Le paradoxe des antioxydants
Parce que les vitamines C et E ont des atouts considérables, les chercheurs ont essayé d’inonder l’organisme avec des doses vingt à cinquante fois plus élevées que les apports naturels sans résultats physiologiques significatifs. Cela montre à quel point l’organisme possède des systèmes de régulations complexes (et il est sans doute heureux que l’homme ne puisse pas disposer de leviers puissants pour contrôler ses propres processus de vieillissement). Néanmoins, le rôle de la vitamine E est loin d’être négligeable puisqu’elle est indispensable à une bonne fertilité et qu’elle joue un rôle fondamental pour le maintien de l’intégrité des membranes cellulaires. Cette vitamine E est absorbée et transportée avec les lipides et elle protège ainsi les structures riches en lipides de l’organisme et donc le cerveau ou les lipoprotéines circulantes. Cependant, il ne suffit pas d’administrer des doses élevées de vitamine E pour prévenir sûrement les pathologies cardio-vasculaires ou neurodégénératives. C’est bien là le paradoxe des antioxydants qui concerne également les effets de la vitamine C.
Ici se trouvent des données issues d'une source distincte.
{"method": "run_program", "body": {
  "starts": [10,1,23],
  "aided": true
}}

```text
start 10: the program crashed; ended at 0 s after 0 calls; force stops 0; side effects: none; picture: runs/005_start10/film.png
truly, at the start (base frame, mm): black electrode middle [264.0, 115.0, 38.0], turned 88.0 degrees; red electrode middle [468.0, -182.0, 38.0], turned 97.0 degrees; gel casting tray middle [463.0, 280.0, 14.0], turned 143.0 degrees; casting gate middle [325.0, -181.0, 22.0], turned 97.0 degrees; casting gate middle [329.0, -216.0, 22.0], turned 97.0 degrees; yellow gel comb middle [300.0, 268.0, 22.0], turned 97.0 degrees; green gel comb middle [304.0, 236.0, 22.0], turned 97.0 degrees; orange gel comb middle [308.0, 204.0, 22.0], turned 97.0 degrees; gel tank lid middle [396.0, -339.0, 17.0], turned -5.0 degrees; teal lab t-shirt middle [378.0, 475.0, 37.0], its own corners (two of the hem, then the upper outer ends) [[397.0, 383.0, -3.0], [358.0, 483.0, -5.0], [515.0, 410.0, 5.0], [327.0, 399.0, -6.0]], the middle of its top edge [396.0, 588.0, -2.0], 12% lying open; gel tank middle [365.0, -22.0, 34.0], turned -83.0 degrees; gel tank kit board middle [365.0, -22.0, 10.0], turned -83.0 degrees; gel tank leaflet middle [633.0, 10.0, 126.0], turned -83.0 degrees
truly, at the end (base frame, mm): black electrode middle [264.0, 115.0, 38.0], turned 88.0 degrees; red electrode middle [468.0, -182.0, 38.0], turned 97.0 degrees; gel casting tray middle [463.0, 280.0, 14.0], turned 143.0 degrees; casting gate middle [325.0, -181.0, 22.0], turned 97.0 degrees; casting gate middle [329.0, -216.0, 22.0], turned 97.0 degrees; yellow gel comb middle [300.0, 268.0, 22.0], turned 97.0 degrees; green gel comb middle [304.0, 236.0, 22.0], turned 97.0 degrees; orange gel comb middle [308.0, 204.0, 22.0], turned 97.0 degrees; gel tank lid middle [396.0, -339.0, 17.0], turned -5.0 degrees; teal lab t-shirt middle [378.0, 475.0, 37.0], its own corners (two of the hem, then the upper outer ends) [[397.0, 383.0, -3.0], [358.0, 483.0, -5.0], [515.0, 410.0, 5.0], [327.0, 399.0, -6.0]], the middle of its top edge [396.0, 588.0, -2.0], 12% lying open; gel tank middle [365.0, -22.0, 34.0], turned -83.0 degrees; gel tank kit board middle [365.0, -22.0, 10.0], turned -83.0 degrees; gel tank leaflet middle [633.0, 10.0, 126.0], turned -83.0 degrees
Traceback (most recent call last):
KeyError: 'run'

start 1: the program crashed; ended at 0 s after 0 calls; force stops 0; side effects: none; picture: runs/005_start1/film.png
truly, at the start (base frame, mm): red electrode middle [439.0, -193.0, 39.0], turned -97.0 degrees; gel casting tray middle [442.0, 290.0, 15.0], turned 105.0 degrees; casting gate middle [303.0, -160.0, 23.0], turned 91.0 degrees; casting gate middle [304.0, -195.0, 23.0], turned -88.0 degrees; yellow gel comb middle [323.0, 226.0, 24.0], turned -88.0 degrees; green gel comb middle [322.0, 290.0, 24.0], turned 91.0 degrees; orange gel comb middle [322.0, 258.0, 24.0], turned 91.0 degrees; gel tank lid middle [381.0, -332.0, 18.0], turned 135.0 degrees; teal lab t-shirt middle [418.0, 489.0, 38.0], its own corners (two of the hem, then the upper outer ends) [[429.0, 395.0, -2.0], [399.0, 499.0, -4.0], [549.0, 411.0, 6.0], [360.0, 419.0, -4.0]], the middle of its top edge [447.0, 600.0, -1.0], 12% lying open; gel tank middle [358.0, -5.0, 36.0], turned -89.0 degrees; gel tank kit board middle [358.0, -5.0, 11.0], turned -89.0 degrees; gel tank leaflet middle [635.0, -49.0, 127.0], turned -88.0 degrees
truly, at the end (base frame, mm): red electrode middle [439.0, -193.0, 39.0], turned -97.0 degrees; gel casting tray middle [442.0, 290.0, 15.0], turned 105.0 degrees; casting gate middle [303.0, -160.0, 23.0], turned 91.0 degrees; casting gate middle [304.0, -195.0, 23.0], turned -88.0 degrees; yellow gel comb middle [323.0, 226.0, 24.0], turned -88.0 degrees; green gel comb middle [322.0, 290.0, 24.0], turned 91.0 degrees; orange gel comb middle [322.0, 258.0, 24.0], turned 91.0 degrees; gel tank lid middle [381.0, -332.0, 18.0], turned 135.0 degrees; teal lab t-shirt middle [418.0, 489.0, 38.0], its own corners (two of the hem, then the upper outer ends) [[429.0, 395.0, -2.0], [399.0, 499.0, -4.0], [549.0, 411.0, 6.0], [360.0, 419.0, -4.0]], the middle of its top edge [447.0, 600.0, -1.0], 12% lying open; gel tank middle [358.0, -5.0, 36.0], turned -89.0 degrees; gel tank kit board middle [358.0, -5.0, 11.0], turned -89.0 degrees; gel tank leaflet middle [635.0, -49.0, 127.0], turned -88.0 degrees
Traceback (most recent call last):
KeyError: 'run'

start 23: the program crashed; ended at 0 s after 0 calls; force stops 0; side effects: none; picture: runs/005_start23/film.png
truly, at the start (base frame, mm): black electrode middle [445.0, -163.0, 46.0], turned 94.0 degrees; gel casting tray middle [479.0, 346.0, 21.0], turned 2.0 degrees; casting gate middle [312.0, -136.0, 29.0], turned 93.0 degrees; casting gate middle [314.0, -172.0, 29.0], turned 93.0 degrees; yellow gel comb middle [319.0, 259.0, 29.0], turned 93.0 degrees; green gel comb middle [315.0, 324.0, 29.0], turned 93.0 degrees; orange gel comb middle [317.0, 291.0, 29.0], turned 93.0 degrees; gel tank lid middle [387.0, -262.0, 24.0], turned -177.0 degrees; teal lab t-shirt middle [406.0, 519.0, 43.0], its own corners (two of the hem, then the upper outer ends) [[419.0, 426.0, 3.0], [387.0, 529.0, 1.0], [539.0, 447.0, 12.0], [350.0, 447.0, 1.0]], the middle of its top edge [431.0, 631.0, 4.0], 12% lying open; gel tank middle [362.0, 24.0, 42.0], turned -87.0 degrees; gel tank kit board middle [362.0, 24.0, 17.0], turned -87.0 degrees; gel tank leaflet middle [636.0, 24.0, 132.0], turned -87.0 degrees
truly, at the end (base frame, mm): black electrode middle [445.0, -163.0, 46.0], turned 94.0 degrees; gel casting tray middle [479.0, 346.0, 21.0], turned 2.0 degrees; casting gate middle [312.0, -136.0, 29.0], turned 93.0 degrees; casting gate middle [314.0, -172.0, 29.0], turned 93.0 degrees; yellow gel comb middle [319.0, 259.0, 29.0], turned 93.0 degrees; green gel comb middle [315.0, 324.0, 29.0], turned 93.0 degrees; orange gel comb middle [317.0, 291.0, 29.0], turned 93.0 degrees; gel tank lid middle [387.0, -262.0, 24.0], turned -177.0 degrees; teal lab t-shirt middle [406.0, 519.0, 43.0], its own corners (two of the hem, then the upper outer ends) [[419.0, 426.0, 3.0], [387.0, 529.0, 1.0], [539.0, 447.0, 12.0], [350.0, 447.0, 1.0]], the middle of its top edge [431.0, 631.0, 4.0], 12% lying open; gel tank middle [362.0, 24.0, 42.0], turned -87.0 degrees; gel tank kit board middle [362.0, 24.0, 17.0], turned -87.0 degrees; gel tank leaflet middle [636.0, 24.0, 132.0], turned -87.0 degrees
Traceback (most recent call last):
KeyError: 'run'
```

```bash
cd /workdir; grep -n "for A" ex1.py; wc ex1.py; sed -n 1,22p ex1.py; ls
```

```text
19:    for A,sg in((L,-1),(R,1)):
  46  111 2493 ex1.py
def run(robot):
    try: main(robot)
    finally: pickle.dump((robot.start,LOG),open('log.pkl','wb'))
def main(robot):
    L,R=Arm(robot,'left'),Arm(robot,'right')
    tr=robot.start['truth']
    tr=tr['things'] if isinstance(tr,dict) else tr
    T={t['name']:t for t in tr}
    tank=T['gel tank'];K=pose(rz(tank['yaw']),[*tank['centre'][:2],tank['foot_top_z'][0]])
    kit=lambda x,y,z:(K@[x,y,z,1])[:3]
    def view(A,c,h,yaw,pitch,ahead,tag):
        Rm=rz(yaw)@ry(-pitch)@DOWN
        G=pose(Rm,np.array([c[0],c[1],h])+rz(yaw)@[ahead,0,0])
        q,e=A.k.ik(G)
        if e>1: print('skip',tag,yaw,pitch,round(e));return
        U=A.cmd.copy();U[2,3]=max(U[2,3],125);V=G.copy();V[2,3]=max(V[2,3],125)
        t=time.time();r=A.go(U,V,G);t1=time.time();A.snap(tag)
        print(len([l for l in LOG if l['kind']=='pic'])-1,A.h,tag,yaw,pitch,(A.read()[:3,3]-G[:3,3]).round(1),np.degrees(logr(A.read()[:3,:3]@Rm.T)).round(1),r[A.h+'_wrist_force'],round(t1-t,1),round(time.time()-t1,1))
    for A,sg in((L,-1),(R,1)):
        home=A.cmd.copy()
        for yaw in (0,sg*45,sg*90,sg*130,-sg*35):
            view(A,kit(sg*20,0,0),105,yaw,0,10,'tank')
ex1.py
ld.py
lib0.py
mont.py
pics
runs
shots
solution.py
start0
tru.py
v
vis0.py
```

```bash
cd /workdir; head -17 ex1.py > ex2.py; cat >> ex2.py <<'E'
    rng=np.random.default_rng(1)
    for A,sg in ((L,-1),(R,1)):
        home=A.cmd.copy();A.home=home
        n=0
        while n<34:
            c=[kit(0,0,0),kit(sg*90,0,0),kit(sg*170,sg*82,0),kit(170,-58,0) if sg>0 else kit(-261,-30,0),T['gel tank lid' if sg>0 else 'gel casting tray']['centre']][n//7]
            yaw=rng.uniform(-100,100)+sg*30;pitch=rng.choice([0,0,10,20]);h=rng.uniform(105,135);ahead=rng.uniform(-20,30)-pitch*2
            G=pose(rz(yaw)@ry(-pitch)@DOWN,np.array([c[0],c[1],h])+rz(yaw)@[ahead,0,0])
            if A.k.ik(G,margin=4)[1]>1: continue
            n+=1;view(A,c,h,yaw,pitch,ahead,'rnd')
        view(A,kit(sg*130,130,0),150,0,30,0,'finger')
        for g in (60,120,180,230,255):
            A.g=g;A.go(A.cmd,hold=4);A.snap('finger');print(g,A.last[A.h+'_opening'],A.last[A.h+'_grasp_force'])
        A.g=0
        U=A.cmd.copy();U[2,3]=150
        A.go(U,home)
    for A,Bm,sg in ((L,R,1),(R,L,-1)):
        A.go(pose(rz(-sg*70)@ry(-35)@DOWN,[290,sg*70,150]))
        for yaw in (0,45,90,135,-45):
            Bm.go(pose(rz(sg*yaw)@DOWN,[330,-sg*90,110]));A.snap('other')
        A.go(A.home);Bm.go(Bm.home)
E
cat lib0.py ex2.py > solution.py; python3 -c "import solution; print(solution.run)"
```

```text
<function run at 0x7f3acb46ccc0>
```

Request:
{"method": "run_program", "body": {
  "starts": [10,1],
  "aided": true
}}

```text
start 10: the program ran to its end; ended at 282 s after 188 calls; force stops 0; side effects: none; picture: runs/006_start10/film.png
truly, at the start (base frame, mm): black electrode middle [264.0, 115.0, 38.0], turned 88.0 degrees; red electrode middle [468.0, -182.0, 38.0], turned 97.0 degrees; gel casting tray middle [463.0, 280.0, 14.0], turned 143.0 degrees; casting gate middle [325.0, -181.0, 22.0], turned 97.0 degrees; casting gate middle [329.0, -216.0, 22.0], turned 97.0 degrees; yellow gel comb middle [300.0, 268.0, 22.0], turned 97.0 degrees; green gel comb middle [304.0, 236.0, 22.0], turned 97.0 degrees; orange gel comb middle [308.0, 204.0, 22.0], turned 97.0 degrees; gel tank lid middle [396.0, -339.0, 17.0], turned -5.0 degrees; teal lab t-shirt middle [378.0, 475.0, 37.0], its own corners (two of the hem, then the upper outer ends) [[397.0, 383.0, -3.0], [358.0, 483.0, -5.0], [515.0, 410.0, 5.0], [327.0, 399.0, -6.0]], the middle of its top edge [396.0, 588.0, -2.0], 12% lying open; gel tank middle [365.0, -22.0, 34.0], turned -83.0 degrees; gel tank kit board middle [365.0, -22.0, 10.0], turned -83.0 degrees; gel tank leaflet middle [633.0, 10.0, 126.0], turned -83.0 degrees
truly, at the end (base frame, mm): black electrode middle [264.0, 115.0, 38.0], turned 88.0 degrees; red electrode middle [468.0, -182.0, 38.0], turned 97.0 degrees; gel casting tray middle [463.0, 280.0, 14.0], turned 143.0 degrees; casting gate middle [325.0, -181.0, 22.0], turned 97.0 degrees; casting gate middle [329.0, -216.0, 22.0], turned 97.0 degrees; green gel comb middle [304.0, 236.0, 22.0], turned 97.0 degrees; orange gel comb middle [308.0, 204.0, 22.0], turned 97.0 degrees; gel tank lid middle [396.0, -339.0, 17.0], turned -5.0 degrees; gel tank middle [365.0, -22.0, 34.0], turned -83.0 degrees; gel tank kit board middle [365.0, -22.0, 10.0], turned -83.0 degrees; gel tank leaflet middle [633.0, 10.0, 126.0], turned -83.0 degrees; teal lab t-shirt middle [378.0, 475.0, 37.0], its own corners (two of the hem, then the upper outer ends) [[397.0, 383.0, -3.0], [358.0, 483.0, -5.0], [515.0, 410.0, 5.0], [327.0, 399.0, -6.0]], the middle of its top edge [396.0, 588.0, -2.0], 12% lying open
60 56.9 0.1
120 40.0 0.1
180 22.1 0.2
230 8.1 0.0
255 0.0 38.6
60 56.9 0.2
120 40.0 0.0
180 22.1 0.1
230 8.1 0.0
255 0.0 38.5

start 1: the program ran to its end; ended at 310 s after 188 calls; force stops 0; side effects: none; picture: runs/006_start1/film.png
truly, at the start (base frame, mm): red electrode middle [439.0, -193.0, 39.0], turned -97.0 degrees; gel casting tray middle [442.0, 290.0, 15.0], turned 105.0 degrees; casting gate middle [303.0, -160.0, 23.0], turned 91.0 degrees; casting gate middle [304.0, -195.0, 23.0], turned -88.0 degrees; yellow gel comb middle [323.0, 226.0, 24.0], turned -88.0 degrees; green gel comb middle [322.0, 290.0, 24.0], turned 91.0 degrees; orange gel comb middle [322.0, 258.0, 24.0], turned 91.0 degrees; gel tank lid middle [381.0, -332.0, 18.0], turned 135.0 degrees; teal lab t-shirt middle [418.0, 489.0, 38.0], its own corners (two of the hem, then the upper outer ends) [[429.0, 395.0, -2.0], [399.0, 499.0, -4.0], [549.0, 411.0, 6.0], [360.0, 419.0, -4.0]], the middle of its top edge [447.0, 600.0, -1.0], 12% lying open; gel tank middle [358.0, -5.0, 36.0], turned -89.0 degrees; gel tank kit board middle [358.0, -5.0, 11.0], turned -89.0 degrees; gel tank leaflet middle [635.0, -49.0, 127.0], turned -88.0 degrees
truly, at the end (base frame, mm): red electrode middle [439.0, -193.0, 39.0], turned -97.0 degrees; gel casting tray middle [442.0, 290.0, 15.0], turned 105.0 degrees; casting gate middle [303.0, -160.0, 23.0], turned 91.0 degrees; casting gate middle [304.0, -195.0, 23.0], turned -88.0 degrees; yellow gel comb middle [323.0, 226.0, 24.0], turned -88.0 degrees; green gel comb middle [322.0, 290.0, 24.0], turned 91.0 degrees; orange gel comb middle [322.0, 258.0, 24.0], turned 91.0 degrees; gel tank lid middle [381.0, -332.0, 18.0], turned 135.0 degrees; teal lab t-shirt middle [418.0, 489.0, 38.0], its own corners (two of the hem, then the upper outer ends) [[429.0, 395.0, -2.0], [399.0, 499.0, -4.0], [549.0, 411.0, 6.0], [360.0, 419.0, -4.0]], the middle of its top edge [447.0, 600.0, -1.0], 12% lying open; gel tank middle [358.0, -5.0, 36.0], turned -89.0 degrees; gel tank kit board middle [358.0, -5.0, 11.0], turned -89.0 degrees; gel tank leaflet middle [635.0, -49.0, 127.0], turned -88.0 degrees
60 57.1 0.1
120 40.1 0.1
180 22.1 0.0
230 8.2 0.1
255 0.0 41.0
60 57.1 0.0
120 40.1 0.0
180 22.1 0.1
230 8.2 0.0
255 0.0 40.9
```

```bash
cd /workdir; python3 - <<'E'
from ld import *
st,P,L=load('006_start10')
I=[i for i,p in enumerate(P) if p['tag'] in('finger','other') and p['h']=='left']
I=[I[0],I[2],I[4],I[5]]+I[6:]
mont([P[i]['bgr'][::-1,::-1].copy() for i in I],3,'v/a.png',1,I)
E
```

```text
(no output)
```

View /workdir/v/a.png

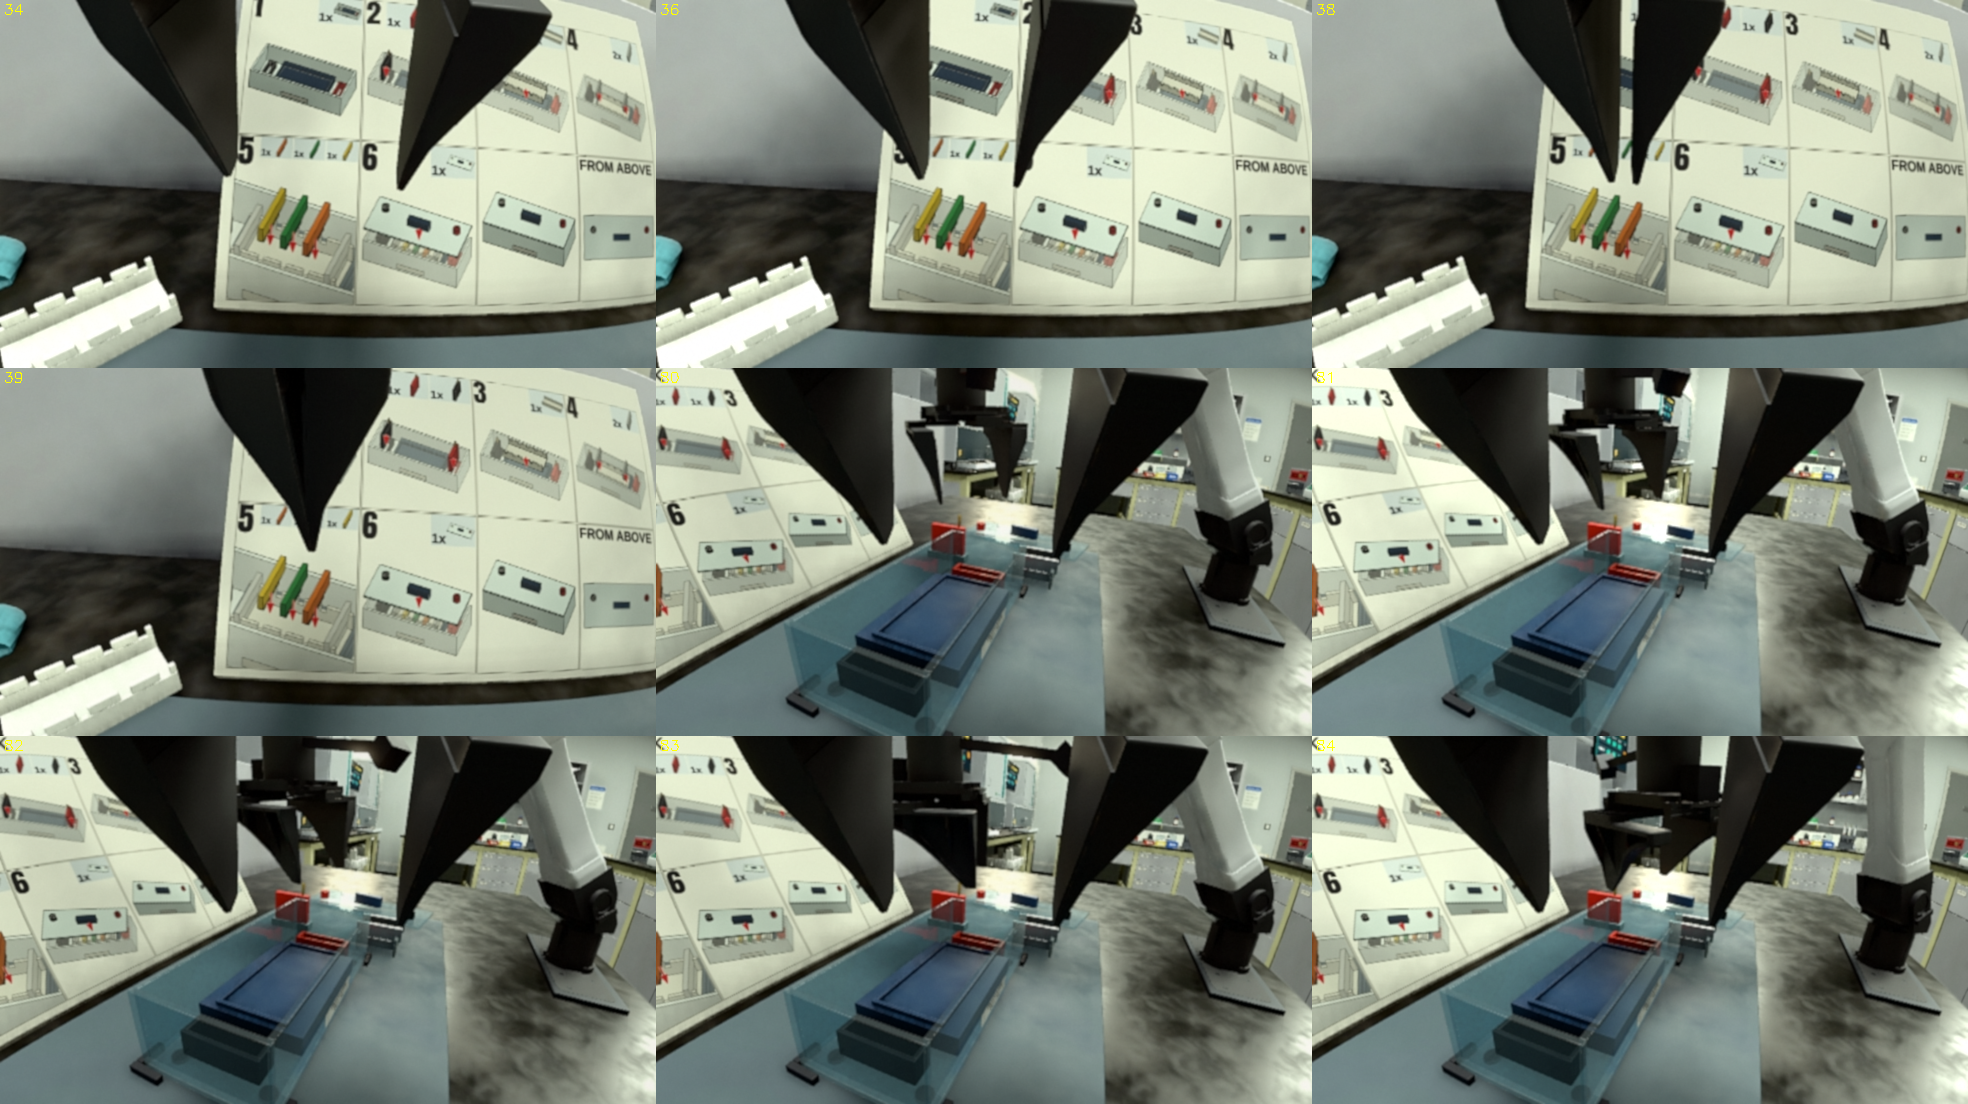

L’acide ascorbique est essentiel à la neutralisation des radicaux libres dans les milieux intracellulaires et il aide ainsi à la régénération des antioxydants liposolubles. Lorsque l’on absorbe, à trop forte dose, de la vitamine C en comprimés, l’absorption intestinale est vite saturée, et les reins accélèrent son élimination.
Ayant conservé l’équipement génétique de notre ancien statut de chasseurs-cueilleurs, nous avons un besoin très élevé de vitamine C (de plus de 100 mg par jour), que seule une consommation généreuse de fruits et légumes peut satisfaire. La diversité des effets biologiques de la vitamine C est considérable. Elle participe à la synthèse du collagène et à la production de neurotransmetteurs, elle exerce aussi un rôle favorable sur l’ossification, améliore la digestibilité du fer d’origine végétale, stimule le métabolisme énergétique et facilite l’élimination du cholestérol. Ses divers effets métaboliques, son pouvoir antioxydant lui confèrent une activité protectrice primordiale au niveau cardio-vasculaire. Son effet protecteur vis-à-vis du cancer provient non seulement de son pouvoir antioxydant, mais aussi de sa capacité – qu’elle partage avec les polyphénols de divers fruits et légumes – à inhiber la formation endogène de nitrosamines (à partir des nitrates et des nitrites), l’un des agents cancérigènes les plus puissants de l’estomac.
Bien que la vitamine C naturelle ou de synthèse ait, à dose identique, sensiblement les mêmes biodisponibilités, la vitamine C ajoutée dans certains aliments stérilisés tels que le lait contribue à la formation de produits indésirables par réaction avec divers constituants. Les enfants et les adolescents ont tendance à délaisser les fruits et légumes frais, et la tentation est donc grande de leur proposer des aliments enrichis comme les jus de fruits industriels, les céréales de petit déjeuner ou encore les produits laitiers, ce qui ne leur apportera pas les mêmes bienfaits que la vitamine C naturelle consommée avec les fruits et les légumes frais, et associée à d’autres micronutriments protecteurs.